Chapter Twenty-One
“Now is the time to sleep, Princess. You need your rest. Tomorrow I will take you to someone who can help you. There is a faery queen known as Gaethryn, whose magic can match that of your uncle the Red Wizard.”
“You refuse to help yourself? Aren’t dragons supposed to be bloodthirsty? We must strike! Together we can avenge my father!” There was no response. She was saddled with a very poor excuse for a dragon, she fumed to herself.
He responded by extending one wing, and gently, inexorably, drawing her into the fold of his body.
—The Dragon and the Blue Star by Analise Crewe
Dex watched Ana closely as they exited the carriage in front of the crouching stone beast of Drakefell Castle.

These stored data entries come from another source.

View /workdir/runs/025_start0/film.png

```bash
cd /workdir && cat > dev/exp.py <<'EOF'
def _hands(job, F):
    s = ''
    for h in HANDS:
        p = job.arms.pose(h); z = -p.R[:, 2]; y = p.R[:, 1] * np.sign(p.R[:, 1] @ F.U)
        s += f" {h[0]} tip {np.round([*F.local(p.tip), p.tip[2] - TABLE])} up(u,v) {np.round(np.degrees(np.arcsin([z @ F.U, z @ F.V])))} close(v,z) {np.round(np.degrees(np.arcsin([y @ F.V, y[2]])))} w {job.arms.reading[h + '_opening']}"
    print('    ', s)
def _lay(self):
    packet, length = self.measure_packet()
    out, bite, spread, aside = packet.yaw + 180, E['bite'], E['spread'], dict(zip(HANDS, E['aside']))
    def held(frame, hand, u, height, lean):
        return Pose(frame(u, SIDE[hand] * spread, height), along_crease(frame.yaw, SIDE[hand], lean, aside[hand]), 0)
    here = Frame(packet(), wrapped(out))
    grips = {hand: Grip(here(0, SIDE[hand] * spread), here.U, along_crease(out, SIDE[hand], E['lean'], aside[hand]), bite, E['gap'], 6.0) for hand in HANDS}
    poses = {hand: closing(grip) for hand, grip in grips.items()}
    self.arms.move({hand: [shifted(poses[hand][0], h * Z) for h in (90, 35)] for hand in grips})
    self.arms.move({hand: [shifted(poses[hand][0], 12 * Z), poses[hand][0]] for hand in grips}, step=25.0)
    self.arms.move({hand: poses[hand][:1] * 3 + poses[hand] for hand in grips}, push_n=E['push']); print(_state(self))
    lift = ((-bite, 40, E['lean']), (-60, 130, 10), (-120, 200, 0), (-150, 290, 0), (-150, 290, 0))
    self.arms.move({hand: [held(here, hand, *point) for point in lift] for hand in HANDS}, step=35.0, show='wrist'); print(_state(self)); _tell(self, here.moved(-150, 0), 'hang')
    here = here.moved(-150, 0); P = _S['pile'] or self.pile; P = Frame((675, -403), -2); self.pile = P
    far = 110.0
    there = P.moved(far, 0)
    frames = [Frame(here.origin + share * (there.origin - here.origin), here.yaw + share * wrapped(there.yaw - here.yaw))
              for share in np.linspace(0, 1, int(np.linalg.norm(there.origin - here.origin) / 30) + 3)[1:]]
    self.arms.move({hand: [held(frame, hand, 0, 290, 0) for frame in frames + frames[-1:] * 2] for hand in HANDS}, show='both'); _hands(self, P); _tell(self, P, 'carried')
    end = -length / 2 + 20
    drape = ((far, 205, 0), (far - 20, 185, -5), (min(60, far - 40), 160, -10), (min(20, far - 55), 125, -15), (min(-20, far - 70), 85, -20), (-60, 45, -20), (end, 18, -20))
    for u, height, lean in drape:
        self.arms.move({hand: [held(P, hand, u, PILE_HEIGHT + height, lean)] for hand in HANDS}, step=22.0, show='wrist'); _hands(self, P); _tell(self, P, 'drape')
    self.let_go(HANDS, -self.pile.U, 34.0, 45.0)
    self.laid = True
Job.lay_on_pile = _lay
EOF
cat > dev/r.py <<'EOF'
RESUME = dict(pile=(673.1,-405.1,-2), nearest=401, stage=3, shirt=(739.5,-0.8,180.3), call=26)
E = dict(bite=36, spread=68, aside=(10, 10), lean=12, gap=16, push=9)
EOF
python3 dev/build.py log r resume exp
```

She’d been strangely quiet during the journey.
At first he’d been glad of the silence, then he’d begun to wonder what was wrong with her.
Was she ill? Or just having pangs of remorse for marrying him, discomfited by the mishaps and ill portents. Probably the latter.
When he helped her down, she felt so fragile and light in his grasp. He made a flourishing bow. “Your new house, milady.”
“House?” Her eyes widened in what looked like abject terror. “I don’t see a house. This is a fortress. There’s a portcullis. A moat with a drawbridge. Battlements.”
“Those are the usual elements of a castle.”
Her eyes shone with what looked like tears.
Was she about to weep in front of the long line of staff assembled in front of the house with military precision?
He sincerely hoped not. They kept their gazes pointed forward, but were obviously straining to catch a glimpse of their new mistress.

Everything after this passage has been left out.